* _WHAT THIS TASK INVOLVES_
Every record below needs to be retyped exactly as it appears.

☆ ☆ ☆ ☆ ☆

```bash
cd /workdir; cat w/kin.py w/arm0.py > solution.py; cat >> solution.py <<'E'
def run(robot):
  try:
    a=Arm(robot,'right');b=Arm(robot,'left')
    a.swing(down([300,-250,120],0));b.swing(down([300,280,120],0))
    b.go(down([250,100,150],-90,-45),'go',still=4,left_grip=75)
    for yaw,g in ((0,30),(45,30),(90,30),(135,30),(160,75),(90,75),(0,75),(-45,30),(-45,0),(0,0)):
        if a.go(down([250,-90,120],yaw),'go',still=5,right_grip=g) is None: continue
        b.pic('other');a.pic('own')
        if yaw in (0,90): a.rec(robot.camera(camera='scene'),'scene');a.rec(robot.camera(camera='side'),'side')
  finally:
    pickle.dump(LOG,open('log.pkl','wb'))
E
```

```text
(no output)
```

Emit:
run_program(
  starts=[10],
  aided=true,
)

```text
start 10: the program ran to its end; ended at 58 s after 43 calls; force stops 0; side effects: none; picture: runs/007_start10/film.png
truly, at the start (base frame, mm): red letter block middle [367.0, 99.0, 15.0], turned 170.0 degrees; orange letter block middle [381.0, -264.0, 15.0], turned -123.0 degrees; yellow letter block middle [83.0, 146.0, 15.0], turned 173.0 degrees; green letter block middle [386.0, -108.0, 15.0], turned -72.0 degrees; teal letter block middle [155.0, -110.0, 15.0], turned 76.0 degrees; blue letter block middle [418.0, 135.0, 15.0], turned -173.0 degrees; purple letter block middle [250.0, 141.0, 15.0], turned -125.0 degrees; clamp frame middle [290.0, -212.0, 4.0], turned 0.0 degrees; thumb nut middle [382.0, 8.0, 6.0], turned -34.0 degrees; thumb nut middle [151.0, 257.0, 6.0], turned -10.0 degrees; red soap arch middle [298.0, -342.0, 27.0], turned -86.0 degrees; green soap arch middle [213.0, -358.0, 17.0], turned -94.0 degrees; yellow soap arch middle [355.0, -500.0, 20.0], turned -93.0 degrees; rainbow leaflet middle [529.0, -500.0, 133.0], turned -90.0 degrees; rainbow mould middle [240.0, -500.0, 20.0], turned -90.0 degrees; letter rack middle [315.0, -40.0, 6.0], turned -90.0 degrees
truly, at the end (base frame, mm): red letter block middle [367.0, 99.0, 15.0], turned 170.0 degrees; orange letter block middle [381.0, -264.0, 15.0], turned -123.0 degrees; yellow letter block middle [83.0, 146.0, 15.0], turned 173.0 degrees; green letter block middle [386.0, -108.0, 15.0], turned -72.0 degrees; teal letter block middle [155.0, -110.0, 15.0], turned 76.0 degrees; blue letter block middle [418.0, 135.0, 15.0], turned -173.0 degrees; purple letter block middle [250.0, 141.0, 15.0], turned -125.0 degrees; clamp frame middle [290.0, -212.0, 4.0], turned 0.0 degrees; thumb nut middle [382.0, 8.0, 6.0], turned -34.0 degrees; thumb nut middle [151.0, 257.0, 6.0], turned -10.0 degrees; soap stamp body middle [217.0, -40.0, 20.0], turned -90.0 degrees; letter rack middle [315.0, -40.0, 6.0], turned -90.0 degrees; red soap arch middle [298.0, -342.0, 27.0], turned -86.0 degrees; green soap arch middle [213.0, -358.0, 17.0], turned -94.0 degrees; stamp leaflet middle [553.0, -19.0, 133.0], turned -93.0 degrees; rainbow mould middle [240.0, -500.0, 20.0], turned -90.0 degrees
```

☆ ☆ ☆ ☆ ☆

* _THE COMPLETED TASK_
```bash
cd /workdir; cat w/kin.py w/arm0.py > solution.py; cat >> solution.py <<'E'
def run(robot):
  try:
    a=Arm(robot,'right');b=Arm(robot,'left')
    a.swing(down([300,-250,120],0));b.swing(down([300,280,120],0))
    b.go(down([250,100,150],-90,-45),'go',still=4,left_grip=75)
    for yaw,g in ((0,30),(45,30),(90,30),(135,30),(160,75),(90,75),(0,75),(-45,30),(-45,0),(0,0)):
        if a.go(down([250,-90,120],yaw),'go',still=5,right_grip=g) is None: continue
        b.pic('other');a.pic('own')
        if yaw in (0,90): a.rec(robot.camera(camera='scene'),'scene');a.rec(robot.camera(camera='side'),'side')
  finally:
    pickle.dump(LOG,open('log.pkl','wb'))
E
```

```text
(no output)
```

Emit:
run_program(
  starts=[10],
  aided=true,
)

```text
start 10: the program ran to its end; ended at 58 s after 43 calls; force stops 0; side effects: none; picture: runs/007_start10/film.png
truly, at the start (base frame, mm): red letter block middle [367.0, 99.0, 15.0], turned 170.0 degrees; orange letter block middle [381.0, -264.0, 15.0], turned -123.0 degrees; yellow letter block middle [83.0, 146.0, 15.0], turned 173.0 degrees; green letter block middle [386.0, -108.0, 15.0], turned -72.0 degrees; teal letter block middle [155.0, -110.0, 15.0], turned 76.0 degrees; blue letter block middle [418.0, 135.0, 15.0], turned -173.0 degrees; purple letter block middle [250.0, 141.0, 15.0], turned -125.0 degrees; clamp frame middle [290.0, -212.0, 4.0], turned 0.0 degrees; thumb nut middle [382.0, 8.0, 6.0], turned -34.0 degrees; thumb nut middle [151.0, 257.0, 6.0], turned -10.0 degrees; red soap arch middle [298.0, -342.0, 27.0], turned -86.0 degrees; green soap arch middle [213.0, -358.0, 17.0], turned -94.0 degrees; yellow soap arch middle [355.0, -500.0, 20.0], turned -93.0 degrees; rainbow leaflet middle [529.0, -500.0, 133.0], turned -90.0 degrees; rainbow mould middle [240.0, -500.0, 20.0], turned -90.0 degrees; letter rack middle [315.0, -40.0, 6.0], turned -90.0 degrees
truly, at the end (base frame, mm): red letter block middle [367.0, 99.0, 15.0], turned 170.0 degrees; orange letter block middle [381.0, -264.0, 15.0], turned -123.0 degrees; yellow letter block middle [83.0, 146.0, 15.0], turned 173.0 degrees; green letter block middle [386.0, -108.0, 15.0], turned -72.0 degrees; teal letter block middle [155.0, -110.0, 15.0], turned 76.0 degrees; blue letter block middle [418.0, 135.0, 15.0], turned -173.0 degrees; purple letter block middle [250.0, 141.0, 15.0], turned -125.0 degrees; clamp frame middle [290.0, -212.0, 4.0], turned 0.0 degrees; thumb nut middle [382.0, 8.0, 6.0], turned -34.0 degrees; thumb nut middle [151.0, 257.0, 6.0], turned -10.0 degrees; soap stamp body middle [217.0, -40.0, 20.0], turned -90.0 degrees; letter rack middle [315.0, -40.0, 6.0], turned -90.0 degrees; red soap arch middle [298.0, -342.0, 27.0], turned -86.0 degrees; green soap arch middle [213.0, -358.0, 17.0], turned -94.0 degrees; stamp leaflet middle [553.0, -19.0, 133.0], turned -93.0 degrees; rainbow mould middle [240.0, -500.0, 20.0], turned -90.0 degrees
```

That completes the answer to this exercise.